An interesting position as this balances the karmic force for the greatest good. The problem remains a difficult one to reconcile with compassion and mindfulness. People often have trouble, in my experience, in the sequencing of mindfulness and compassion. The simple answer that compassion demands that a reason be found to allow everyone to their path while mindfulness is used to justify that “extenuating” circumstances. In my opinion mindfulness should come first as compassion is inherently an emotional response. Full awareness of the situation (as objective a view of reality as possible) needs to precede compassion. Whether you consider karma as the measurable force or simply logic to maximize happiness and minimize pain we need to make some very hard choices at times. And this whole discussion is about that.

Dealing with the Son of Baldwin’s position that started this conversation is justified in this time and place. Each time you evaluate someone else’s actions you are immediately at karmic risk. But the greater good, utilitarian or not, must be the basis of any action or non-action taken. My personal protection is to avoid any universal position on this kind of thing hence forcing these into a case by case analysis before we act.

We are now very close to accepting responsibility for changing course for a large number of people who, acting on false and misleading information, are facilitating pain, suffering, and death on an even larger population. Can we accept that responsibility and what does that mean?

It is increasingly acknowledged that the last national election was probably invalid. It is also generally acknowledged that one of the two national parties has abandoned almost all pretense of policy and has, for years, focused exclusively on gaining control of state governments in order to distort the representative process. This has been justified by saying everyone does it. To my knowledge gerrymandering has previously been primarily local in focus and not done as the primary activity of a national party. When the concentrated focus has also included blatant voter suppression it becomes very hard to write this off as just the foibles of a moderately corrupt political system. Combine long term actions with illegal intent (what else do we call this?), the installation of an obviously incompetent puppet as president, and then mix in the apparent use of foreign governmental support to achieve the take over, and we have an illegitimate government committed to nothing except the removal of basic rights and exploitation of the vast majority in order to funnel money to a tiny, ruling elite and, perhaps, acting or failing to act in certain situations to the benefit of a foreign power.

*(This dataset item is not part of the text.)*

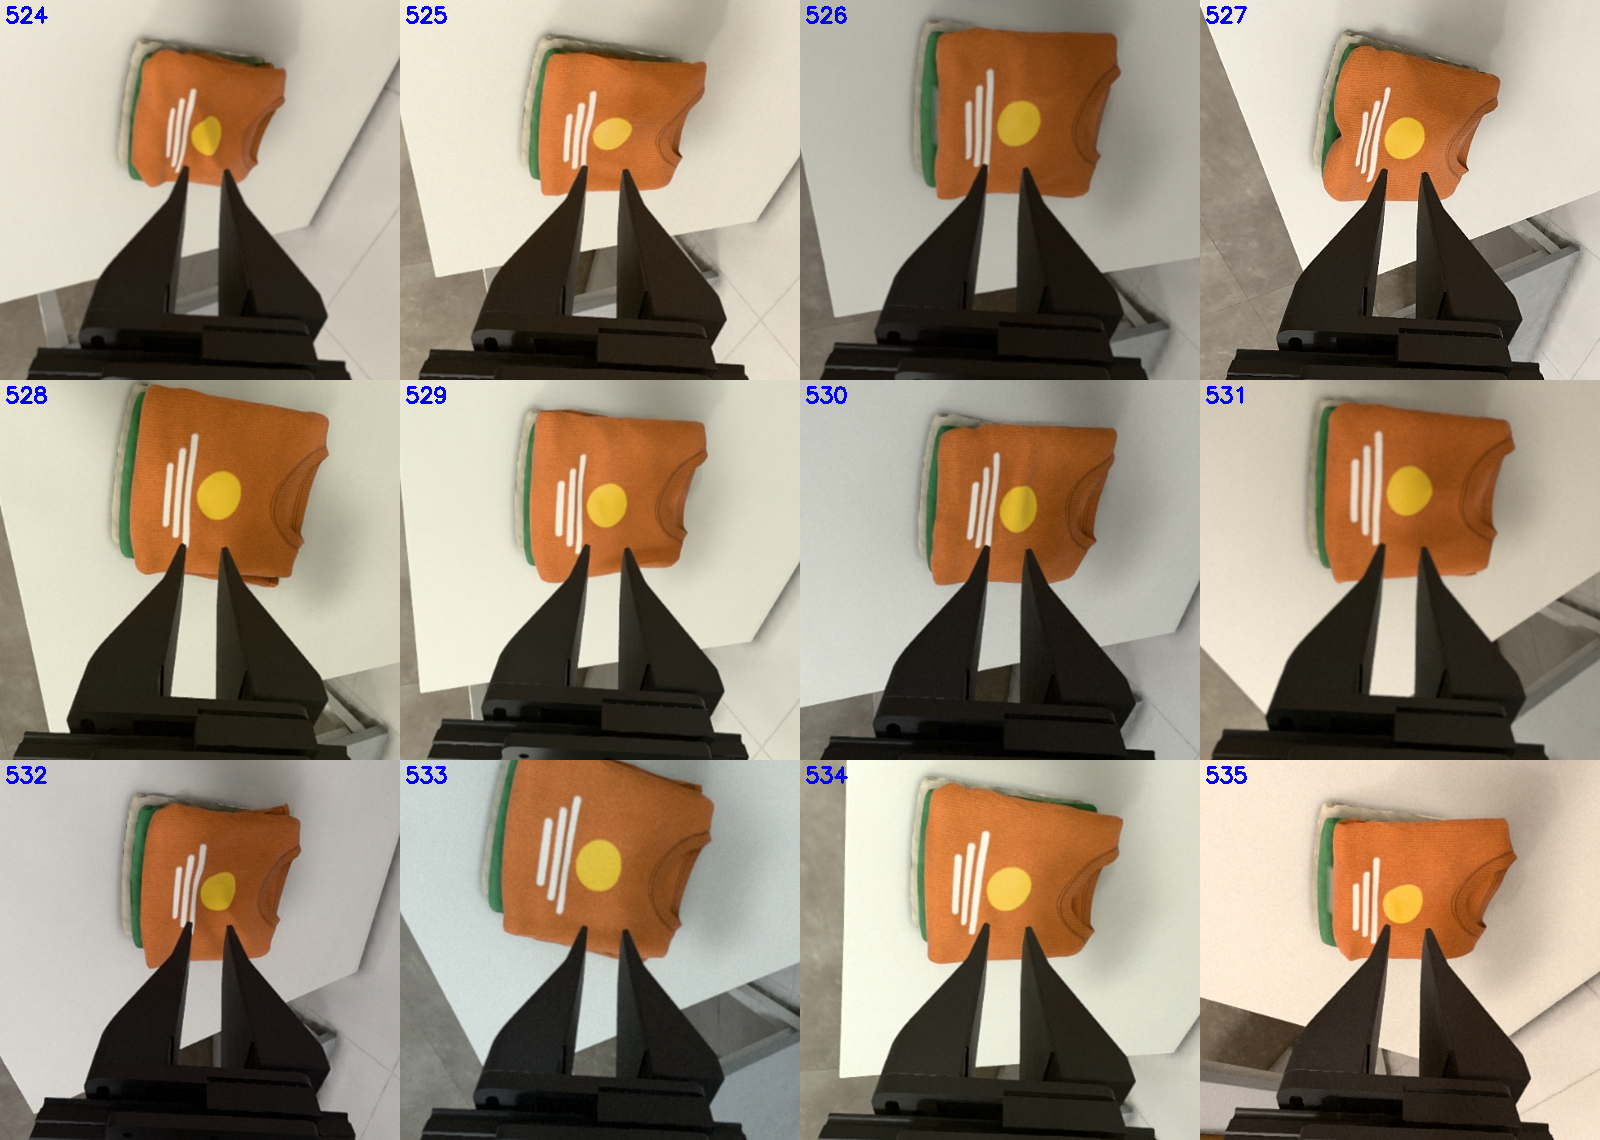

This clearly signals the need for regime change if the nation state is to survive. That Georgia special election, the most expensive in history for a Congressional House seat, was lost to the oligarchy. Only 58% of the registered voters were involved possibly indicating voter suppression but, more importantly, as we have seen in all elections over the last thirty year, roughly half the voting population considers it useless to vote.

I can only assume that the political system and federal government are no longer viable. In the interest of social order and to prevent more damage being done it seems we are drifting steadily to a devolution of the United States. This will be hard enough and is outside the current structure of the federal government with no mechanism to exit the US. At some point regions of states, e.g. Pacific Coast based on California, will need to associate together and reduce revenue to the illegitimate federal government while setting up new replacement services for the region.

At some point soon this will have to begin to happen. My fear is that if the focus is kept on 2018 and a national election without correcting the corruption the election will be a farce. What do we do then? At this point there is some chance for a Supreme Court decision on gerrymandering in Wisconsin could be used to federally mandate complete redistricting on a one person one vote basis. The corruption of the Supreme Court, however, suggests that will be blocked.